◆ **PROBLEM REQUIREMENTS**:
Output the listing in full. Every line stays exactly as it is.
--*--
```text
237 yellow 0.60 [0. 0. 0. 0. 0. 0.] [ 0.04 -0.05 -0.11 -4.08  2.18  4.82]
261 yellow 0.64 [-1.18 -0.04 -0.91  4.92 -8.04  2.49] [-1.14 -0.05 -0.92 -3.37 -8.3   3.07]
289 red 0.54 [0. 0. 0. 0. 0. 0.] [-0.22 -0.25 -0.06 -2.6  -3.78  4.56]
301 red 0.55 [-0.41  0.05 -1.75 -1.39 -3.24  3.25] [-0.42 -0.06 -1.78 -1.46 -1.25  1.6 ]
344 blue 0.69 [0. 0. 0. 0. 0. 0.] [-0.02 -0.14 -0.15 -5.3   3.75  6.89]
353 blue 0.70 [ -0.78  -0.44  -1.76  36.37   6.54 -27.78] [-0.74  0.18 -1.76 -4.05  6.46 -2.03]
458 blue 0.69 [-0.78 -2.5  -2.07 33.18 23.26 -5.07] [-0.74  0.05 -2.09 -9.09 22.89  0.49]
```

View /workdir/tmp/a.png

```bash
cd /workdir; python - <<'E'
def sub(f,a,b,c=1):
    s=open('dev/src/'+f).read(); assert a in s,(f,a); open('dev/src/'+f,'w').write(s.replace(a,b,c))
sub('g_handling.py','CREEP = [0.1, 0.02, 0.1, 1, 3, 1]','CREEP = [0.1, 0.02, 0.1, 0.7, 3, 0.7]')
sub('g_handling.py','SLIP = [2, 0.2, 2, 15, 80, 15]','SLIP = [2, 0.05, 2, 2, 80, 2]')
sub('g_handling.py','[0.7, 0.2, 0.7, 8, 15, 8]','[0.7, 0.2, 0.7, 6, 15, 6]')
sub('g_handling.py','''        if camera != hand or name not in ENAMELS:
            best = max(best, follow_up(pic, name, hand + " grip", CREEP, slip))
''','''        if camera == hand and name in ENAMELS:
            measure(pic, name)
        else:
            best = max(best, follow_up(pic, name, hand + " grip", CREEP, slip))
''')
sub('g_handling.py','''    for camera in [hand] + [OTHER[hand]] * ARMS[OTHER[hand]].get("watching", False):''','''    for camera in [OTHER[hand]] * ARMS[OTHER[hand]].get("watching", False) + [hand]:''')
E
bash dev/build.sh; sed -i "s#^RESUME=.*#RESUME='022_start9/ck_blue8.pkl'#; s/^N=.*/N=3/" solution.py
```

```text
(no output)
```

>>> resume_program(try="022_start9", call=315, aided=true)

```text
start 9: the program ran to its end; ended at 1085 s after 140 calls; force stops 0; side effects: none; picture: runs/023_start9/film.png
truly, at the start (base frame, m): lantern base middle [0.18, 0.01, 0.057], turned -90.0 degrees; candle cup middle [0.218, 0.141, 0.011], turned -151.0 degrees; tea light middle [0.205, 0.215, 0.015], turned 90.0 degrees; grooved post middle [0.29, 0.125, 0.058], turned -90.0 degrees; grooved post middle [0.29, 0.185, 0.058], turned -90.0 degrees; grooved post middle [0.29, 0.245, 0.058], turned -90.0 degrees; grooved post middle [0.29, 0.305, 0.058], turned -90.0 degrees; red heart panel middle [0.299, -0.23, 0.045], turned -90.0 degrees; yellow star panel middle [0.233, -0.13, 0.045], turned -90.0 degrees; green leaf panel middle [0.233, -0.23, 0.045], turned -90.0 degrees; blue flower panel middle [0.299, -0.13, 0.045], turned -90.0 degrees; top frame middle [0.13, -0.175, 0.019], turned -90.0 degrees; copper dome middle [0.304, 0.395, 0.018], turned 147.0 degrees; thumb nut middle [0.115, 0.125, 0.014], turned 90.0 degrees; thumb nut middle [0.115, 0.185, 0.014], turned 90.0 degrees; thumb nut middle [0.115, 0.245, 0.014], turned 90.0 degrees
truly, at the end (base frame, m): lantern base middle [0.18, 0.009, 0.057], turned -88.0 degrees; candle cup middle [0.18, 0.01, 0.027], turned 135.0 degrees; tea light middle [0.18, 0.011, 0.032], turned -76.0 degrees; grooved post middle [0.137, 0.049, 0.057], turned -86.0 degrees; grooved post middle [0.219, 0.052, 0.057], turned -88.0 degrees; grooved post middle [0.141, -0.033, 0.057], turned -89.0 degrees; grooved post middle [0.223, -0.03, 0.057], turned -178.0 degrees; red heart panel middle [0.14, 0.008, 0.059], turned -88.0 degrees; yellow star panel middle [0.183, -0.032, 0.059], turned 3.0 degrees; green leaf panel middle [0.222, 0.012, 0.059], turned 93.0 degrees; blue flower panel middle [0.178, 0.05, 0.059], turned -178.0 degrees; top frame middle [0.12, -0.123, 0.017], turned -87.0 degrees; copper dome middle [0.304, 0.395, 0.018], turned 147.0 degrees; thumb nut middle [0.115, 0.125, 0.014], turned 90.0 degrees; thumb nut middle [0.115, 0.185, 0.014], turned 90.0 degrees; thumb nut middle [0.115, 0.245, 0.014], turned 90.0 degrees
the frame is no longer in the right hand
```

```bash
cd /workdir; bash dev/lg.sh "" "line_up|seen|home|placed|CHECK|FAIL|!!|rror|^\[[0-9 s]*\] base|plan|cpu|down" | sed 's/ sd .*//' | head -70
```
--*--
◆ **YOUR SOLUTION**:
```text
237 yellow 0.60 [0. 0. 0. 0. 0. 0.] [ 0.04 -0.05 -0.11 -4.08  2.18  4.82]
261 yellow 0.64 [-1.18 -0.04 -0.91  4.92 -8.04  2.49] [-1.14 -0.05 -0.92 -3.37 -8.3   3.07]
289 red 0.54 [0. 0. 0. 0. 0. 0.] [-0.22 -0.25 -0.06 -2.6  -3.78  4.56]
301 red 0.55 [-0.41  0.05 -1.75 -1.39 -3.24  3.25] [-0.42 -0.06 -1.78 -1.46 -1.25  1.6 ]
344 blue 0.69 [0. 0. 0. 0. 0. 0.] [-0.02 -0.14 -0.15 -5.3   3.75  6.89]
353 blue 0.70 [ -0.78  -0.44  -1.76  36.37   6.54 -27.78] [-0.74  0.18 -1.76 -4.05  6.46 -2.03]
458 blue 0.69 [-0.78 -2.5  -2.07 33.18 23.26 -5.07] [-0.74  0.05 -2.09 -9.09 22.89  0.49]
```

View /workdir/tmp/a.png

```bash
cd /workdir; python - <<'E'
def sub(f,a,b,c=1):
    s=open('dev/src/'+f).read(); assert a in s,(f,a); open('dev/src/'+f,'w').write(s.replace(a,b,c))
sub('g_handling.py','CREEP = [0.1, 0.02, 0.1, 1, 3, 1]','CREEP = [0.1, 0.02, 0.1, 0.7, 3, 0.7]')
sub('g_handling.py','SLIP = [2, 0.2, 2, 15, 80, 15]','SLIP = [2, 0.05, 2, 2, 80, 2]')
sub('g_handling.py','[0.7, 0.2, 0.7, 8, 15, 8]','[0.7, 0.2, 0.7, 6, 15, 6]')
sub('g_handling.py','''        if camera != hand or name not in ENAMELS:
            best = max(best, follow_up(pic, name, hand + " grip", CREEP, slip))
''','''        if camera == hand and name in ENAMELS:
            measure(pic, name)
        else:
            best = max(best, follow_up(pic, name, hand + " grip", CREEP, slip))
''')
sub('g_handling.py','''    for camera in [hand] + [OTHER[hand]] * ARMS[OTHER[hand]].get("watching", False):''','''    for camera in [OTHER[hand]] * ARMS[OTHER[hand]].get("watching", False) + [hand]:''')
E
bash dev/build.sh; sed -i "s#^RESUME=.*#RESUME='022_start9/ck_blue8.pkl'#; s/^N=.*/N=3/" solution.py
```

```text
(no output)
```

>>> resume_program(try="022_start9", call=315, aided=true)

```text
start 9: the program ran to its end; ended at 1085 s after 140 calls; force stops 0; side effects: none; picture: runs/023_start9/film.png
truly, at the start (base frame, m): lantern base middle [0.18, 0.01, 0.057], turned -90.0 degrees; candle cup middle [0.218, 0.141, 0.011], turned -151.0 degrees; tea light middle [0.205, 0.215, 0.015], turned 90.0 degrees; grooved post middle [0.29, 0.125, 0.058], turned -90.0 degrees; grooved post middle [0.29, 0.185, 0.058], turned -90.0 degrees; grooved post middle [0.29, 0.245, 0.058], turned -90.0 degrees; grooved post middle [0.29, 0.305, 0.058], turned -90.0 degrees; red heart panel middle [0.299, -0.23, 0.045], turned -90.0 degrees; yellow star panel middle [0.233, -0.13, 0.045], turned -90.0 degrees; green leaf panel middle [0.233, -0.23, 0.045], turned -90.0 degrees; blue flower panel middle [0.299, -0.13, 0.045], turned -90.0 degrees; top frame middle [0.13, -0.175, 0.019], turned -90.0 degrees; copper dome middle [0.304, 0.395, 0.018], turned 147.0 degrees; thumb nut middle [0.115, 0.125, 0.014], turned 90.0 degrees; thumb nut middle [0.115, 0.185, 0.014], turned 90.0 degrees; thumb nut middle [0.115, 0.245, 0.014], turned 90.0 degrees
truly, at the end (base frame, m): lantern base middle [0.18, 0.009, 0.057], turned -88.0 degrees; candle cup middle [0.18, 0.01, 0.027], turned 135.0 degrees; tea light middle [0.18, 0.011, 0.032], turned -76.0 degrees; grooved post middle [0.137, 0.049, 0.057], turned -86.0 degrees; grooved post middle [0.219, 0.052, 0.057], turned -88.0 degrees; grooved post middle [0.141, -0.033, 0.057], turned -89.0 degrees; grooved post middle [0.223, -0.03, 0.057], turned -178.0 degrees; red heart panel middle [0.14, 0.008, 0.059], turned -88.0 degrees; yellow star panel middle [0.183, -0.032, 0.059], turned 3.0 degrees; green leaf panel middle [0.222, 0.012, 0.059], turned 93.0 degrees; blue flower panel middle [0.178, 0.05, 0.059], turned -178.0 degrees; top frame middle [0.12, -0.123, 0.017], turned -87.0 degrees; copper dome middle [0.304, 0.395, 0.018], turned 147.0 degrees; thumb nut middle [0.115, 0.125, 0.014], turned 90.0 degrees; thumb nut middle [0.115, 0.185, 0.014], turned 90.0 degrees; thumb nut middle [0.115, 0.245, 0.014], turned 90.0 degrees
the frame is no longer in the right hand
```

```bash
cd /workdir; bash dev/lg.sh "" "line_up|seen|home|placed|CHECK|FAIL|!!|rror|^\[[0-9 s]*\] base|plan|cpu|down" | sed 's/ sd .*//' | head -70
```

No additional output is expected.